Em meados de março de 2024 a Comissão de Financiamentos Externos (Cofiex) do Ministério do Planejamento autorizou a preparação de novos programas bancados por empréstimos com bancos internacionais, incluindo R$ 3,8 bilhões para a estatal no âmbito do Programa de Modernização e Transformação Ecológica dos Correios.

“Temos uma previsão de investimentos com cifras muito significativas, de um empréstimo internacional do Banco dos Brics. Isso é justamente para investirmos mais em tecnologia e o objetivo disso é entregar um serviço público de qualidade. É um empréstimo ainda em trâmite, ainda não conseguimos a finalização dele, mas é algo que pode mudar totalmente os rumos da empresa.”

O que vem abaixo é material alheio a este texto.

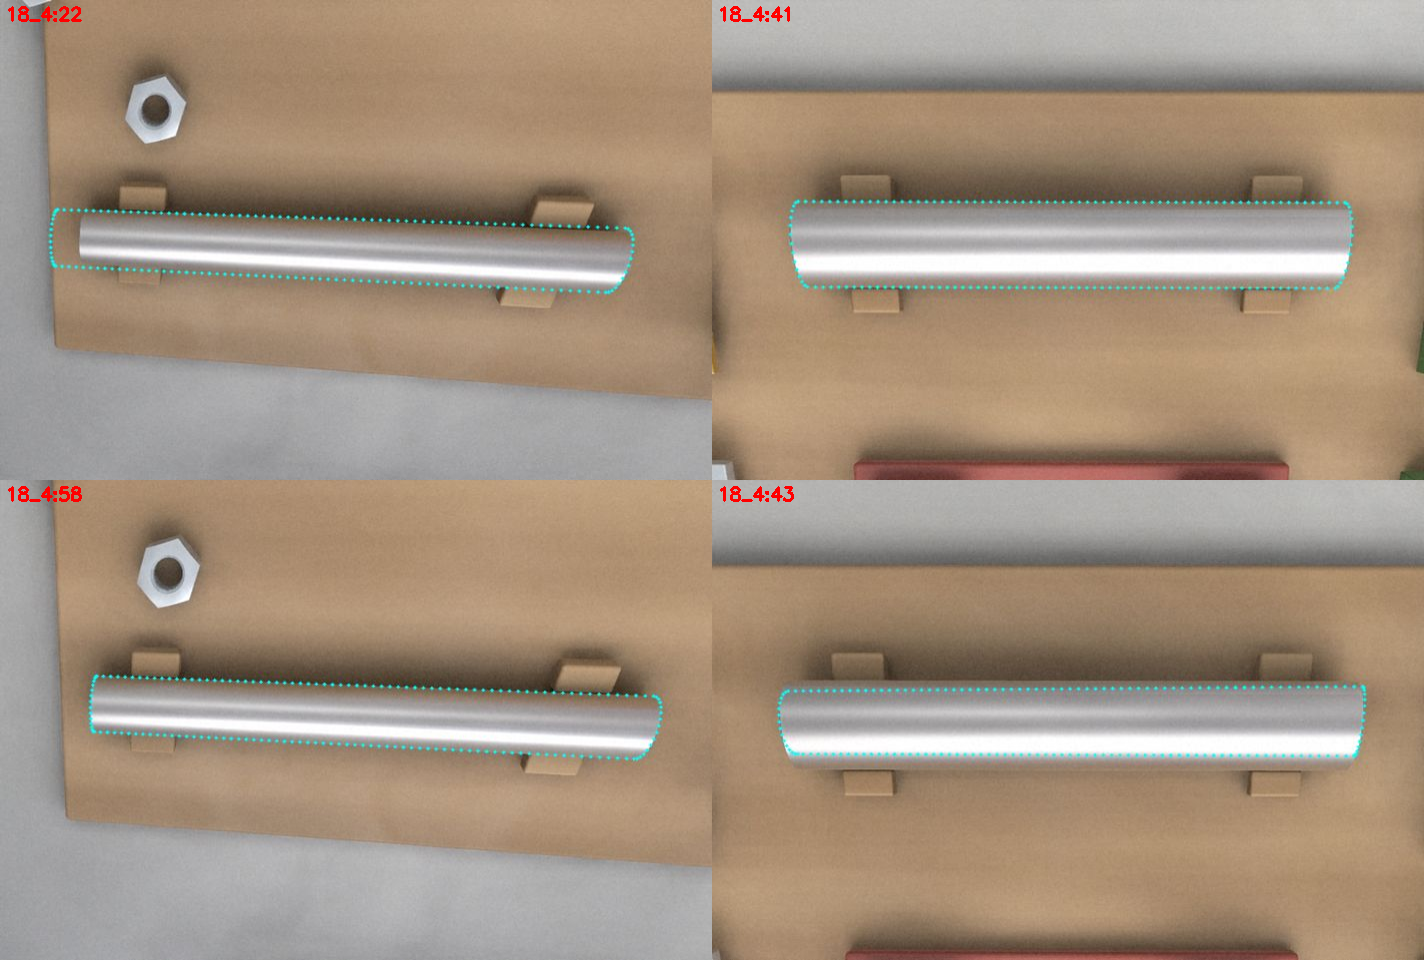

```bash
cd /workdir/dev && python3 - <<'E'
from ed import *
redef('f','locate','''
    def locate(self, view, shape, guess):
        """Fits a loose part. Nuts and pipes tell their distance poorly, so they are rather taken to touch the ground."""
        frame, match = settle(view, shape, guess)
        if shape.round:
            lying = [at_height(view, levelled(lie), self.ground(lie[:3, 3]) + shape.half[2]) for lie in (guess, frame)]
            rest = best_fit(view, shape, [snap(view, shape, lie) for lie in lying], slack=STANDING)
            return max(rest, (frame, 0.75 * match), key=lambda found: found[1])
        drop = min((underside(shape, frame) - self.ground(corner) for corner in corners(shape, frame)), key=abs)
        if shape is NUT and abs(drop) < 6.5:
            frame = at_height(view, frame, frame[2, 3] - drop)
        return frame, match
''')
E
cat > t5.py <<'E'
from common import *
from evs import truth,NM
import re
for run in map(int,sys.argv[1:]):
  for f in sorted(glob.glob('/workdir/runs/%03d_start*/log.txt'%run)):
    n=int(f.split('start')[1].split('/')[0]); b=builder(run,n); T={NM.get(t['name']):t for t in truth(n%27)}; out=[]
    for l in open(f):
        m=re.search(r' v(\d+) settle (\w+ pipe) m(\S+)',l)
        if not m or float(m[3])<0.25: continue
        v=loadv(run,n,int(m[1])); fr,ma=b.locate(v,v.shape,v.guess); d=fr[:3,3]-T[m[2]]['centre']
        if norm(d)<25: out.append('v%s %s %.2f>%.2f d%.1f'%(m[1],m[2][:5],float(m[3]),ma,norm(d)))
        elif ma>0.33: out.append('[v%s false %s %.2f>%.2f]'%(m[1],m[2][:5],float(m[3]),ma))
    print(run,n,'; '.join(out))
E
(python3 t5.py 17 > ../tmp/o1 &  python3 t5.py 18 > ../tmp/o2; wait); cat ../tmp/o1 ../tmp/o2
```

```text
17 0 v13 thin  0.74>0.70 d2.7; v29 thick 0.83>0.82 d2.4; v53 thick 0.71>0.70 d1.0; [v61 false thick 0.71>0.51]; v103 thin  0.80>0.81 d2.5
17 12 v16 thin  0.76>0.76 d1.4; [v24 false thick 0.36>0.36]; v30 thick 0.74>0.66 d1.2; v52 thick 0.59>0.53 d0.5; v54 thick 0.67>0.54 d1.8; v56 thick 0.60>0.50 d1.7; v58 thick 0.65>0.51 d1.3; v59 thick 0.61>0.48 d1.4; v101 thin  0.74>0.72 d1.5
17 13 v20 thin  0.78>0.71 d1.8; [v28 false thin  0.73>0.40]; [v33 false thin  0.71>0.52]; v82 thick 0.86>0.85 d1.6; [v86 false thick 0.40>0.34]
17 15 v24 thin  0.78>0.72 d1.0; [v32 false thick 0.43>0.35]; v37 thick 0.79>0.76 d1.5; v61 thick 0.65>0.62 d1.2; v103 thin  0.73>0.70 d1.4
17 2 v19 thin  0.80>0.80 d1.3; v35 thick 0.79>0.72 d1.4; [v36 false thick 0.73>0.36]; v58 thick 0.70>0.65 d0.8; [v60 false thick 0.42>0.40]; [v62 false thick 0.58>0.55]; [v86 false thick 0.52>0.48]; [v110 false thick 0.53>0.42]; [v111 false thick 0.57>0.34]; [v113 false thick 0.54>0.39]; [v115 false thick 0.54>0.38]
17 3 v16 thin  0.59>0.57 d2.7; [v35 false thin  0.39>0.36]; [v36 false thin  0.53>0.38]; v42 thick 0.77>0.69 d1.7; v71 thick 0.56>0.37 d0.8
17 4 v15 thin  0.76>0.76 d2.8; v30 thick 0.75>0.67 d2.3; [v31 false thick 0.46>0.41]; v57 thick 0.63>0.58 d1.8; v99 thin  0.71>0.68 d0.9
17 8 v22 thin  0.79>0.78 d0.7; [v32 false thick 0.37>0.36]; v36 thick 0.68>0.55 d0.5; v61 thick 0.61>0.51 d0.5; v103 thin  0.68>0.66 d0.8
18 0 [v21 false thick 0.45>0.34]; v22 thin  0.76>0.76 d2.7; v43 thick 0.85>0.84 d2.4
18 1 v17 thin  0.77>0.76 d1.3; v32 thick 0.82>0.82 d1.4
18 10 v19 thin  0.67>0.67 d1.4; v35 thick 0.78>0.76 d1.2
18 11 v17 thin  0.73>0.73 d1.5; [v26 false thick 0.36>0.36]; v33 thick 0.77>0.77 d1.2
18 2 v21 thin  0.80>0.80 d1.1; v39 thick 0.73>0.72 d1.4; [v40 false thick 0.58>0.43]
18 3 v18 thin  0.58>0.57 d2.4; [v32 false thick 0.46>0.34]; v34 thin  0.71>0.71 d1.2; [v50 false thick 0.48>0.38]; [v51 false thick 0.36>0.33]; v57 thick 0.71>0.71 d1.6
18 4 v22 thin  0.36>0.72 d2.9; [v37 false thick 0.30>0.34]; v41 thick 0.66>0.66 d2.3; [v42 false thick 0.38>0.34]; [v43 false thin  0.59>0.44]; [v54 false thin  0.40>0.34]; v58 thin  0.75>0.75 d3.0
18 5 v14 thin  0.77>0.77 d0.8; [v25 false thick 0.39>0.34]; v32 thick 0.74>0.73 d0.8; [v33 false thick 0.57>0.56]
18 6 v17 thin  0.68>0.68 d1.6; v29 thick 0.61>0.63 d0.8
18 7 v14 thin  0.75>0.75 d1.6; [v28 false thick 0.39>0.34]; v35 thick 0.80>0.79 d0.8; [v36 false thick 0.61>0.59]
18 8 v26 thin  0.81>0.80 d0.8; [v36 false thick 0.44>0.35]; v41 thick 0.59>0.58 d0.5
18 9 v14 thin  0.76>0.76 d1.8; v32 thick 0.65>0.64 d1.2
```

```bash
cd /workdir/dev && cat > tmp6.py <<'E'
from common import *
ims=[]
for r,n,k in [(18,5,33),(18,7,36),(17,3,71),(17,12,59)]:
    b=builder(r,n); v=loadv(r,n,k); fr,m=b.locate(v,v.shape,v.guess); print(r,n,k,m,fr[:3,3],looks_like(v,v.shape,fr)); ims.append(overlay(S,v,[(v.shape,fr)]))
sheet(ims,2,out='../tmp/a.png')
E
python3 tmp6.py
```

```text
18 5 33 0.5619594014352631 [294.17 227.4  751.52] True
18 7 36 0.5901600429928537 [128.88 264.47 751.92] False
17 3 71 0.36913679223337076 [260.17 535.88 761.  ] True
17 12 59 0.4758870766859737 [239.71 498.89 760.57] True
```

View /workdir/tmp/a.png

O executivo relatou que uma delegação da China esteve no Brasil por 15 dias para conhecer a empresa e as unidades da estatal.

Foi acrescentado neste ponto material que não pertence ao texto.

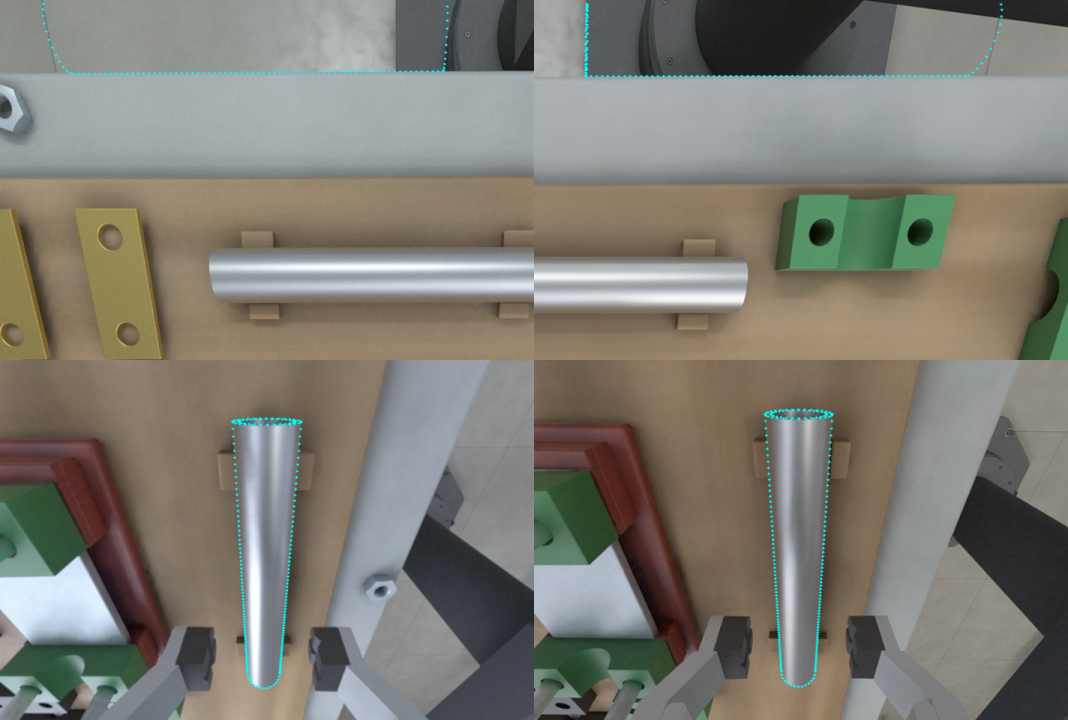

“Esse financiamento é fundamental, e vem na tônica da sustentabilidade. Temos 24 mil veículos na rua diariamente, estimamos que damos 20 voltas na terra ao dia com a quilometragem que rodamos. É importante que sejamos ciosos da responsabilidade com o meio ambiente, então o objetivo é que invistamos em ações de sustentabilidade, então parte da nossa frota de veículo deve se tornar elétrica ou híbrida, para reduzirmos nossa emissão de poluentes”, relatou o presidente dos Correios.

‘Não sou churrasqueiro de Lula’

Quando fora nomeado pelo Planalto para presidir os Correios, Fabiano Silva dos Santos foi citado, por algumas vezes, como ‘churrasqueiro do Lula’.

Apesar disso, o executivo e jurista nega o apelido e diz que alcunhas costumam ser tentativas de tentar diminuir o trabalho ou pessoas.

“Desconheço [o apelido]. Eu até gostaria de fazer churrasco para o presidente. Meu filho diz que sou um ótimo churrasqueiro, mas desconheço isso”, diz.

Santos relata que tem proximidade com o partido do atual Presidente da República, afirmando que ‘frequenta o diretório do PT desde os 5 anos’ e é “fã” do político.

Sua proximidade com Lula foi estreitada na época da Operação Lava Jato em razão da sua atuação junto ao grupo Prerrogativas. O coletivo de advogados, juristas, professores de direito que ganhou notoriedade na época da operação Lava Jato, se posicionando contra o que considera abusos de autoridades judiciais e do Ministério Público.